In March, the seafood world will head to Boston for the industry’s most important North …
Big Lobsters and No Land in Sight
This winter in Maine has been mild by any measure, but not the day I went to haul with Ivan Bly. The forecast was for single digits warming to the 20s and we had a 3am start. It’s never warm at 3am, no matter what time of year it is.
In the summer, on any given morning, the wharf is a hive of activity – with 20+ fishermen and their stern men bantering away as they get ready for the day: loading bait on, fueling up. This February morning there were just three of us: Ivan, myself and Carl. The night was clear with a spray of stars across the sky and a waning moon as we took the skiff out to Ivan’s boat, Iris Irene. The northerly breeze that had kicked up the day before had begun to drop out but it was still biting in the predawn hours.
I knew Ivan reasonably well but had never hauled with him, and it had been sometime since I’d been out hauling at all – I felt the familiar nerves as I hopped aboard: would I be strong enough, fast enough, helpful enough?
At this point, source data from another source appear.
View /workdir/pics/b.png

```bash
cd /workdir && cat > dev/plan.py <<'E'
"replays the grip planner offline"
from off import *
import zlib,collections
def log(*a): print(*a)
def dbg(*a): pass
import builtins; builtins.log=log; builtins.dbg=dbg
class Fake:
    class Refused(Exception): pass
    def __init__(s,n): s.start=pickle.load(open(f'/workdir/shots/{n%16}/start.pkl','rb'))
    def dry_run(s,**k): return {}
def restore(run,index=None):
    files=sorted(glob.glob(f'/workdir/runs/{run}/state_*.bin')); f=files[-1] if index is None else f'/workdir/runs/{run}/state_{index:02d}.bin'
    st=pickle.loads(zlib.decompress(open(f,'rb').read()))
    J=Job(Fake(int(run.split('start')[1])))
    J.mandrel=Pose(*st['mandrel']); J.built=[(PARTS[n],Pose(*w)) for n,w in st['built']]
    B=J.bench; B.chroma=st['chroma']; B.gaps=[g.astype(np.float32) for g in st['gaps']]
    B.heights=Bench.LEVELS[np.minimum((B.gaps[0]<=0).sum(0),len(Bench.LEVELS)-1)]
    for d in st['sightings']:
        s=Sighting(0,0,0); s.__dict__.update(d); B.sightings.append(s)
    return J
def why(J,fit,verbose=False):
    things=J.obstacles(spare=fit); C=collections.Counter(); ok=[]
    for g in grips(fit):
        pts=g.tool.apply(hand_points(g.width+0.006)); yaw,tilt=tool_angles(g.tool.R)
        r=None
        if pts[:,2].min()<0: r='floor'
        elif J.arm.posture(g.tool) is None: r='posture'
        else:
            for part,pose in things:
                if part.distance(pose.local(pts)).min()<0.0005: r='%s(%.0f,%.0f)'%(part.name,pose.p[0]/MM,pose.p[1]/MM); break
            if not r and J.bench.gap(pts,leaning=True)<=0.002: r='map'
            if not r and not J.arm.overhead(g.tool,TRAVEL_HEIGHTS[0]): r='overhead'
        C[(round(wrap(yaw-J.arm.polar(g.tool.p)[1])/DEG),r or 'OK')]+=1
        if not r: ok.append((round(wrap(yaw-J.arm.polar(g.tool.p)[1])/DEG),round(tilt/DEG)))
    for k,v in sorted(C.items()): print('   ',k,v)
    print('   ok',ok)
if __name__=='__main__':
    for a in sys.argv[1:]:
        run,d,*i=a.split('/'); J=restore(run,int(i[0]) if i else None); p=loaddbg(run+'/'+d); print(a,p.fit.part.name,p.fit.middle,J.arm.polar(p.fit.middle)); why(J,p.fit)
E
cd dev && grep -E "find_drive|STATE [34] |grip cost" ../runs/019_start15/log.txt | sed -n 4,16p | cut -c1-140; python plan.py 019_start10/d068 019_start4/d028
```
Iris Irene was 42 feet and meticulously maintained. Down below was a cabin with a kerosene stove for warmth, a small table and two forward berths covered in leopard skin print – “I had envisioned a nice hunter green,” Ivan told me, “but my mother made these.” A full fledged wheelhouse allowed the skipper to drive from inside the boat, or open the sliding door and access another wheel outside.
Winter fishing, I’d gleaned from conversations I’d had, is a different animal altogether from fishing any other time of year. First, there’s the cold, second, the weather: weather windows are few and far between in the winter. A seemingly calm day ashore could mean gusts of 20-30 knots with considerable seas running, making hauling impossible. The relative lack of weather windows is compounded by the fact that in the winter, the lobsters, after coming inshore during the warm months to shed, head offshore, and so too do the fishermen. I’d learned that “offshore” had different meanings – I’d fished with guys “offshore” in the fall, but we were always in sight of land. This morning, as day broke, I scanned the horizon: no land, anywhere. And no other boats either. We were truly offshore.
Off shore, the rules for hauling are different as well. Inshore, in this particular fishing zone, fishermen hauled singles, pairs or triples, but offshore, everyone was required to haul trawls of at least 15 traps. This is in part to protect the right whale, an endangered species of whale native to Atlantic waters. And fishermen in federal waters (3 miles or more offshore) require a federal permit, mandating certain safety gear such as a life raft and survival suits.
Neither Carl or I had ever hauled with Ivan. We started the day with me emptying the traps as they came up and banding the lobsters, but after a few strings, we switched and Ivan had me running the traps back and stacking them. I worried at first that I hadn’t been fast enough picking the lobsters, but then found that running the traps back and stacking them three high consumed all my energy – there was no time to worry. It also kept me warm, and by mid-morning, with clear skies and the breeze dropping, I shed several layers.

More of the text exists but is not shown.